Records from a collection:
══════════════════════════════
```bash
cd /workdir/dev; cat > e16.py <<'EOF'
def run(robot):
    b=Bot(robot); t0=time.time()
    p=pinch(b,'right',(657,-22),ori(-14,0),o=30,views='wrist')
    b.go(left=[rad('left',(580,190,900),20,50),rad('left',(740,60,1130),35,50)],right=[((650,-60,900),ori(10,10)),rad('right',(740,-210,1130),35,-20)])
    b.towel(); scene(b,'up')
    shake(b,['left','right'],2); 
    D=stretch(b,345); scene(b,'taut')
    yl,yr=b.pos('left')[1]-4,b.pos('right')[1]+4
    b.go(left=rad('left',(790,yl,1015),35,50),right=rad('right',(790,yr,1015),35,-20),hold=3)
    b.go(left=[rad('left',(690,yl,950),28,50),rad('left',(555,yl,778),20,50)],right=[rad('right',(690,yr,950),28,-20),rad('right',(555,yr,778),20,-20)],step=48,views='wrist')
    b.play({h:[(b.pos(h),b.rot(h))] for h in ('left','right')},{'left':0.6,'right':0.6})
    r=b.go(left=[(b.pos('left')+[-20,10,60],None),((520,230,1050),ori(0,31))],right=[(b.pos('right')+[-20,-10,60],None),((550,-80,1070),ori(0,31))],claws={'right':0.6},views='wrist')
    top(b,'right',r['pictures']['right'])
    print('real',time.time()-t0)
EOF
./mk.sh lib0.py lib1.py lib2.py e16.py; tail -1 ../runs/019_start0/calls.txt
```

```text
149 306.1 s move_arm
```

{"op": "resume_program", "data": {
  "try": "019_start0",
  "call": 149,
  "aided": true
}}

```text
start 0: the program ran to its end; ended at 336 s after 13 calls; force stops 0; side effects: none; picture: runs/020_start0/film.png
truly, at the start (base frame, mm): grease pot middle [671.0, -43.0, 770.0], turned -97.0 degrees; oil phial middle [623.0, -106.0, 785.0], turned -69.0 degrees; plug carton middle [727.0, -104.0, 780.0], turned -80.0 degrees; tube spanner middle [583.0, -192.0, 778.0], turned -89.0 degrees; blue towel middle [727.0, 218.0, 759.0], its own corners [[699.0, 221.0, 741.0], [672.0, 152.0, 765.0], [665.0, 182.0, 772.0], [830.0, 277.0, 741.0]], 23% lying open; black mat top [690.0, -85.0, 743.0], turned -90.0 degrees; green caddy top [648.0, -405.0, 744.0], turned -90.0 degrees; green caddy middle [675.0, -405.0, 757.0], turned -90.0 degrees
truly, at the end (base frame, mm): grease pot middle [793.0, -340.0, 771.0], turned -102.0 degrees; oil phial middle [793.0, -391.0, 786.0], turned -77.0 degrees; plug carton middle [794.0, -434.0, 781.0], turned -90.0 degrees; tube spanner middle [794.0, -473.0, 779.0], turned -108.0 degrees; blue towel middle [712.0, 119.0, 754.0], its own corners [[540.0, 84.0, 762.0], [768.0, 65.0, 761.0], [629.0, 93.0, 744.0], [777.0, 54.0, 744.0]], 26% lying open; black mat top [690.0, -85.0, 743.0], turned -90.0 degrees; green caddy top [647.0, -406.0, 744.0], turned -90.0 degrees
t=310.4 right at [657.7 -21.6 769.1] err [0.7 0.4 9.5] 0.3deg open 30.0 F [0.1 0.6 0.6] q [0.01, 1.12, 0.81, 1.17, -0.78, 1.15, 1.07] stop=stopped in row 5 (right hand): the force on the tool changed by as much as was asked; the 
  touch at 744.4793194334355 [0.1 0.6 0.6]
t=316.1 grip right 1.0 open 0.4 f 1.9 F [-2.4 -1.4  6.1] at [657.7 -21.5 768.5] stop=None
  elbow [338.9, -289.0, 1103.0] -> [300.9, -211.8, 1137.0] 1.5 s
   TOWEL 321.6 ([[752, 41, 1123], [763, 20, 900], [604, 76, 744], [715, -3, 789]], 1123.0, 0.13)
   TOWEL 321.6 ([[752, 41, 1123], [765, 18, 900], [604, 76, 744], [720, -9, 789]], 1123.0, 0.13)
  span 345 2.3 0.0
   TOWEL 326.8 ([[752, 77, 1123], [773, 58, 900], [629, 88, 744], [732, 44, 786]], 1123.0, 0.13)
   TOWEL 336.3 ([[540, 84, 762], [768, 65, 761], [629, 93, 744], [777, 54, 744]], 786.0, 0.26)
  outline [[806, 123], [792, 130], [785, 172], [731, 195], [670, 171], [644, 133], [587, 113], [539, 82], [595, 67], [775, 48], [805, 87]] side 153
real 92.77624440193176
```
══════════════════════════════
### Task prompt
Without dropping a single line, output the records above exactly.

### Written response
```bash
cd /workdir/dev; cat > e16.py <<'EOF'
def run(robot):
    b=Bot(robot); t0=time.time()
    p=pinch(b,'right',(657,-22),ori(-14,0),o=30,views='wrist')
    b.go(left=[rad('left',(580,190,900),20,50),rad('left',(740,60,1130),35,50)],right=[((650,-60,900),ori(10,10)),rad('right',(740,-210,1130),35,-20)])
    b.towel(); scene(b,'up')
    shake(b,['left','right'],2); 
    D=stretch(b,345); scene(b,'taut')
    yl,yr=b.pos('left')[1]-4,b.pos('right')[1]+4
    b.go(left=rad('left',(790,yl,1015),35,50),right=rad('right',(790,yr,1015),35,-20),hold=3)
    b.go(left=[rad('left',(690,yl,950),28,50),rad('left',(555,yl,778),20,50)],right=[rad('right',(690,yr,950),28,-20),rad('right',(555,yr,778),20,-20)],step=48,views='wrist')
    b.play({h:[(b.pos(h),b.rot(h))] for h in ('left','right')},{'left':0.6,'right':0.6})
    r=b.go(left=[(b.pos('left')+[-20,10,60],None),((520,230,1050),ori(0,31))],right=[(b.pos('right')+[-20,-10,60],None),((550,-80,1070),ori(0,31))],claws={'right':0.6},views='wrist')
    top(b,'right',r['pictures']['right'])
    print('real',time.time()-t0)
EOF
./mk.sh lib0.py lib1.py lib2.py e16.py; tail -1 ../runs/019_start0/calls.txt
```

```text
149 306.1 s move_arm
```

{"op": "resume_program", "data": {
  "try": "019_start0",
  "call": 149,
  "aided": true
}}

```text
start 0: the program ran to its end; ended at 336 s after 13 calls; force stops 0; side effects: none; picture: runs/020_start0/film.png
truly, at the start (base frame, mm): grease pot middle [671.0, -43.0, 770.0], turned -97.0 degrees; oil phial middle [623.0, -106.0, 785.0], turned -69.0 degrees; plug carton middle [727.0, -104.0, 780.0], turned -80.0 degrees; tube spanner middle [583.0, -192.0, 778.0], turned -89.0 degrees; blue towel middle [727.0, 218.0, 759.0], its own corners [[699.0, 221.0, 741.0], [672.0, 152.0, 765.0], [665.0, 182.0, 772.0], [830.0, 277.0, 741.0]], 23% lying open; black mat top [690.0, -85.0, 743.0], turned -90.0 degrees; green caddy top [648.0, -405.0, 744.0], turned -90.0 degrees; green caddy middle [675.0, -405.0, 757.0], turned -90.0 degrees
truly, at the end (base frame, mm): grease pot middle [793.0, -340.0, 771.0], turned -102.0 degrees; oil phial middle [793.0, -391.0, 786.0], turned -77.0 degrees; plug carton middle [794.0, -434.0, 781.0], turned -90.0 degrees; tube spanner middle [794.0, -473.0, 779.0], turned -108.0 degrees; blue towel middle [712.0, 119.0, 754.0], its own corners [[540.0, 84.0, 762.0], [768.0, 65.0, 761.0], [629.0, 93.0, 744.0], [777.0, 54.0, 744.0]], 26% lying open; black mat top [690.0, -85.0, 743.0], turned -90.0 degrees; green caddy top [647.0, -406.0, 744.0], turned -90.0 degrees
t=310.4 right at [657.7 -21.6 769.1] err [0.7 0.4 9.5] 0.3deg open 30.0 F [0.1 0.6 0.6] q [0.01, 1.12, 0.81, 1.17, -0.78, 1.15, 1.07] stop=stopped in row 5 (right hand): the force on the tool changed by as much as was asked; the 
  touch at 744.4793194334355 [0.1 0.6 0.6]
t=316.1 grip right 1.0 open 0.4 f 1.9 F [-2.4 -1.4  6.1] at [657.7 -21.5 768.5] stop=None
  elbow [338.9, -289.0, 1103.0] -> [300.9, -211.8, 1137.0] 1.5 s
   TOWEL 321.6 ([[752, 41, 1123], [763, 20, 900], [604, 76, 744], [715, -3, 789]], 1123.0, 0.13)
   TOWEL 321.6 ([[752, 41, 1123], [765, 18, 900], [604, 76, 744], [720, -9, 789]], 1123.0, 0.13)
  span 345 2.3 0.0
   TOWEL 326.8 ([[752, 77, 1123], [773, 58, 900], [629, 88, 744], [732, 44, 786]], 1123.0, 0.13)
   TOWEL 336.3 ([[540, 84, 762], [768, 65, 761], [629, 93, 744], [777, 54, 744]], 786.0, 0.26)
  outline [[806, 123], [792, 130], [785, 172], [731, 195], [670, 171], [644, 133], [587, 113], [539, 82], [595, 67], [775, 48], [805, 87]] side 153
real 92.77624440193176
```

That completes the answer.